今書いている二次創作の主人公が頬紅売りの男なので、昨夜にわかに「そう言えば頬紅ってどう作るの?」と思い立って調べ始めた(そんなことは書く前に調べなさい)。まず、困った時の「天工開物」を開くと何やら紅花餅から紅色を作る手順が書いてあり、さらにぐぐったら表参道に紅ミュージアムという紅と化粧の歴史についての企業博物館があることがわかったので、仕事帰りに見てきた。2部屋の小さい展示だけど予想以上の充実度で、帰宅して「天工開物」を再読して「わかる…わかるぞ…!」とムスカになっている。当然と言えば当然かもだが、中国と日本で基本的なところは同じ材料と手順で作っているのだな。
https://www.isehanhonten.co.jp/museum/
【唐突な水都語り】
水都百景録の同性愛黙殺と異性愛偏重については思うところもあるけれども、当時の社会的・思想的状況を踏まえると、異性愛については、現代的な「対等な男女の関係」を導入するだけで現代のプレイヤーの納得感と当時の家父長制への批判と当時の思想潮流の変化(馮夢龍の「山歌」とか)の説明が3つながら可能になるのに対し、当時の(特に男同士の)同性愛は権力勾配を前提としたものなので、現代の価値観にとって違和感のない内実の同性愛を導入するには、歴史的な家父長制に関する部分のそれなりの改変が必要で、しかし封建的な家父長制への批判があのゲームの根幹にあるので、なかなか作り方が難しいのかもしれないなというのが現時点での認識。そのうちちゃんと書きたい。

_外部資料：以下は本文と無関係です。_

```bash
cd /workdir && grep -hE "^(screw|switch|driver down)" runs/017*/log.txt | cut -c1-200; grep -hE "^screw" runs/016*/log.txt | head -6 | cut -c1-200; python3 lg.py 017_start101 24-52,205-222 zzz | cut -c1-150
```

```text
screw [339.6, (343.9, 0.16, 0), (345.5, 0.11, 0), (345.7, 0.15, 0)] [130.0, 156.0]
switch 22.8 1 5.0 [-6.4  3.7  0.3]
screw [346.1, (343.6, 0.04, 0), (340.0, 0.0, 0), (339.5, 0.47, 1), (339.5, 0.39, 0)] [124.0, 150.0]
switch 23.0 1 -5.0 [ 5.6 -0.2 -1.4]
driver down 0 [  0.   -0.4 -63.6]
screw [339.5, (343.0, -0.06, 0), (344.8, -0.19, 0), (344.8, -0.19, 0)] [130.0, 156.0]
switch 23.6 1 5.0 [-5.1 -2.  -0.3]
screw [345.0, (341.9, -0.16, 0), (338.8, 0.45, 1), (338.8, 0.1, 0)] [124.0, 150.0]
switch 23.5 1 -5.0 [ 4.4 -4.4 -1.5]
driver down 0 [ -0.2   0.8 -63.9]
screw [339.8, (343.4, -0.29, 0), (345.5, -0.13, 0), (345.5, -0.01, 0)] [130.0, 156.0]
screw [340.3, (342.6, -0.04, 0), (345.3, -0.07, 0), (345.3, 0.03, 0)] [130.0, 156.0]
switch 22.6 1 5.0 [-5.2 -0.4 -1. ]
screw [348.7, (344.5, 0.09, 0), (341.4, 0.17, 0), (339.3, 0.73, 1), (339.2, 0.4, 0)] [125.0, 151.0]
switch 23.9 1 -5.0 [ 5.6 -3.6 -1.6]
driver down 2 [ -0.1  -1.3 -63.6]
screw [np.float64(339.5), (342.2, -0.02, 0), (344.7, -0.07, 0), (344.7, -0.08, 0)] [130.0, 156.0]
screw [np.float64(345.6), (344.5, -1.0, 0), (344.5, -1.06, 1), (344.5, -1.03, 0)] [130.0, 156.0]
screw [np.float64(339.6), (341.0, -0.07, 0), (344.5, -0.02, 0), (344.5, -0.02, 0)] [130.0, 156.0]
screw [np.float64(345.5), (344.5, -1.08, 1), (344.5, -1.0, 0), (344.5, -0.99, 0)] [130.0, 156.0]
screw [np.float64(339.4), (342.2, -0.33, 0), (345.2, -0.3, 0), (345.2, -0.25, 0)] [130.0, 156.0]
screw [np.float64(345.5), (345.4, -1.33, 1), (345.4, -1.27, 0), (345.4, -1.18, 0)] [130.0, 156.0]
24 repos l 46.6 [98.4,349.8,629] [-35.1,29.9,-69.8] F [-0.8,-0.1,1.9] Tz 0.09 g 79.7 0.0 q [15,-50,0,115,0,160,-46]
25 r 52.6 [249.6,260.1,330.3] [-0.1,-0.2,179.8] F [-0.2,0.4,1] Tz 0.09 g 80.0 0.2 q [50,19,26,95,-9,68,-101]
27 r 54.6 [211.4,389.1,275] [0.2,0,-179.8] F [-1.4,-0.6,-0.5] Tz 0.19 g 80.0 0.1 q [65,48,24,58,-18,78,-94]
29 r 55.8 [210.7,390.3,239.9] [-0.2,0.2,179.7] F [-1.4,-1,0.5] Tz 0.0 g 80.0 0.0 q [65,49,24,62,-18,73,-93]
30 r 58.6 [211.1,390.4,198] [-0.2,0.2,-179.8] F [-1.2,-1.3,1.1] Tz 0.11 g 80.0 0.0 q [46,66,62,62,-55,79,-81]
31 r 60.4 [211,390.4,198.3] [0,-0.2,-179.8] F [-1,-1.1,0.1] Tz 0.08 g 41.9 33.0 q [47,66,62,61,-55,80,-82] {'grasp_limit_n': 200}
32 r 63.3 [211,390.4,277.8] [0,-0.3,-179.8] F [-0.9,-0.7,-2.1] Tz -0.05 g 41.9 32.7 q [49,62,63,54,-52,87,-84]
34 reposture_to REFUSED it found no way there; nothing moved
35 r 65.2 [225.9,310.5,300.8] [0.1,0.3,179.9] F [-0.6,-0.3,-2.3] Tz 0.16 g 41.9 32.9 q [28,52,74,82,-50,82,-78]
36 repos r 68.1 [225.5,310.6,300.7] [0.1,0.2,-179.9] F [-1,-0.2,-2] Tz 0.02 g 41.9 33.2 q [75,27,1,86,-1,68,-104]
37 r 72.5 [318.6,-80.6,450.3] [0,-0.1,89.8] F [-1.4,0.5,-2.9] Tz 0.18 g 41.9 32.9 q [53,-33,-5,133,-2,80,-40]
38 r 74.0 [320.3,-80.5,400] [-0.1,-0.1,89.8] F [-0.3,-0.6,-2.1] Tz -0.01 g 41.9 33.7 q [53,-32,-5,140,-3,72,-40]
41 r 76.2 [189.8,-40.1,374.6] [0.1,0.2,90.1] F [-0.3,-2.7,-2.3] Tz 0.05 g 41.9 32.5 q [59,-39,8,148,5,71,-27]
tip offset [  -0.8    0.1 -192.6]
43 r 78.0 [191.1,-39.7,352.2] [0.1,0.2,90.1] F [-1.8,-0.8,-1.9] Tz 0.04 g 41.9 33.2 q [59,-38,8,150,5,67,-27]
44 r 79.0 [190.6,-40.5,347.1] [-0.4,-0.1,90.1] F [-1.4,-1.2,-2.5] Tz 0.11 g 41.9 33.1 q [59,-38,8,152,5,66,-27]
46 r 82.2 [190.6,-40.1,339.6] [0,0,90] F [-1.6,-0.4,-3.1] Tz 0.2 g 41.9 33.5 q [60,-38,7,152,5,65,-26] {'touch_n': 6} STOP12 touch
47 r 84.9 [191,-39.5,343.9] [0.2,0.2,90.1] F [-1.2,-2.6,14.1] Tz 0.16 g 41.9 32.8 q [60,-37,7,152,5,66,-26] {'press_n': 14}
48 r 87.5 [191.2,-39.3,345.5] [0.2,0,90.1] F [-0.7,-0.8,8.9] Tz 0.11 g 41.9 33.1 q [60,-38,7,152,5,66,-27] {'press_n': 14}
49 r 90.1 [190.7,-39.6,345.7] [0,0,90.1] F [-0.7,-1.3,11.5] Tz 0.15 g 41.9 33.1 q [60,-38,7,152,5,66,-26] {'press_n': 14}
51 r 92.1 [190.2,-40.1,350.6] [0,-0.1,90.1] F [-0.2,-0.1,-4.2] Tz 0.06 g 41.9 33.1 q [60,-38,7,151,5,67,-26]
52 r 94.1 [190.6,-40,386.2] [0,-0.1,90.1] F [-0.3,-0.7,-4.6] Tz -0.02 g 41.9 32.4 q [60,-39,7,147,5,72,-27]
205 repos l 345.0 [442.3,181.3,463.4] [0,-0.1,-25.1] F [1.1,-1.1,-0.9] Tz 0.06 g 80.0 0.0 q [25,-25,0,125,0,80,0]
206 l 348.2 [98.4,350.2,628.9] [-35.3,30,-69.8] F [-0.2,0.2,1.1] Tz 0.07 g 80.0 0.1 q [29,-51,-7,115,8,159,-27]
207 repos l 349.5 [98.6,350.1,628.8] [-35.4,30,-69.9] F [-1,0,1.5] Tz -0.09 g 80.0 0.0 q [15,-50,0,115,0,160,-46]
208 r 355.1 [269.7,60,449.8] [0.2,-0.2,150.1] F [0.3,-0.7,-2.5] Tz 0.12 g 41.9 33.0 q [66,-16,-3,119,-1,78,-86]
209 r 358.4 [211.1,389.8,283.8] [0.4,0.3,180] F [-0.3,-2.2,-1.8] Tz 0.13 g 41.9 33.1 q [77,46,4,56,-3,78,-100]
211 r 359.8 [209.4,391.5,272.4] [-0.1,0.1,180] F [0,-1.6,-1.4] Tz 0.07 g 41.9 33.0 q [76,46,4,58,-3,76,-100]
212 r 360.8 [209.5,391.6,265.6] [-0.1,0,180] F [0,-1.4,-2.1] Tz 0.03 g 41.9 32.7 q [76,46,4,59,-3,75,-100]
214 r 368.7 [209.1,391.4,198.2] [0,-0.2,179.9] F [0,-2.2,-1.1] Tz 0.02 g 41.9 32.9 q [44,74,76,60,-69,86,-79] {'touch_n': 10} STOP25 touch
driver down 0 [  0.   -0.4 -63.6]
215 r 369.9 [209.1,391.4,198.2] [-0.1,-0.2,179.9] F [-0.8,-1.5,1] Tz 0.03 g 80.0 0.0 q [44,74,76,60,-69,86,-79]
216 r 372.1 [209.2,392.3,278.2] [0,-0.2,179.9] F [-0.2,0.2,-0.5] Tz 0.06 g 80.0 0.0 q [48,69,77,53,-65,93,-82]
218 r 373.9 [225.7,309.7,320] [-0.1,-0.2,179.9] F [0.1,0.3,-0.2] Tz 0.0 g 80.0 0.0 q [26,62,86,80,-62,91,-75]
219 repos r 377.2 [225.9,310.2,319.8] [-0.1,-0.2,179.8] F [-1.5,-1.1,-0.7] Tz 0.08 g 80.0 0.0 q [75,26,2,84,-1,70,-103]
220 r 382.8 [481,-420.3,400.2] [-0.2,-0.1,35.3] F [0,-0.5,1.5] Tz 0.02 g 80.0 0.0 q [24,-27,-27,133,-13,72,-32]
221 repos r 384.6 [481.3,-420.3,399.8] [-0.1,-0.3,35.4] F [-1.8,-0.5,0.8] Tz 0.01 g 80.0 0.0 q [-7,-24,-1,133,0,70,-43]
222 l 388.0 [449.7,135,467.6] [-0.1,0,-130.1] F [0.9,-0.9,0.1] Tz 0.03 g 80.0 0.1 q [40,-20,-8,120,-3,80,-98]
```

なお、探検ストーリーというか董其昌回りの「19世紀かよ」なヘテロロマンチック・ラブ・イデオロギーは、多分、水都の董其昌というキャラに付随するバグというかギャグなので、とりあえず薄目でやり過ごして欲しい。蘇州府と杭州府の探検ストーリーは男女の恋愛をフックにしつつも、それにとどまらない話になってるので。個人的には、史実でのクズofクズ男・董其昌をしれっと恋愛ゲームのプリンスみたく造形しちゃった解釈センスはある意味天才だなと思っている。
本日までの進捗:文章が続いているところが3533文字。左がver.04。右がver.06。語りの場の設定があまりに恣意的なのではないかと悩んで設計図を引き直して、方向性は間違ってなさそうと確信を得られた。多分、自分ががんばれば完成させられるはず…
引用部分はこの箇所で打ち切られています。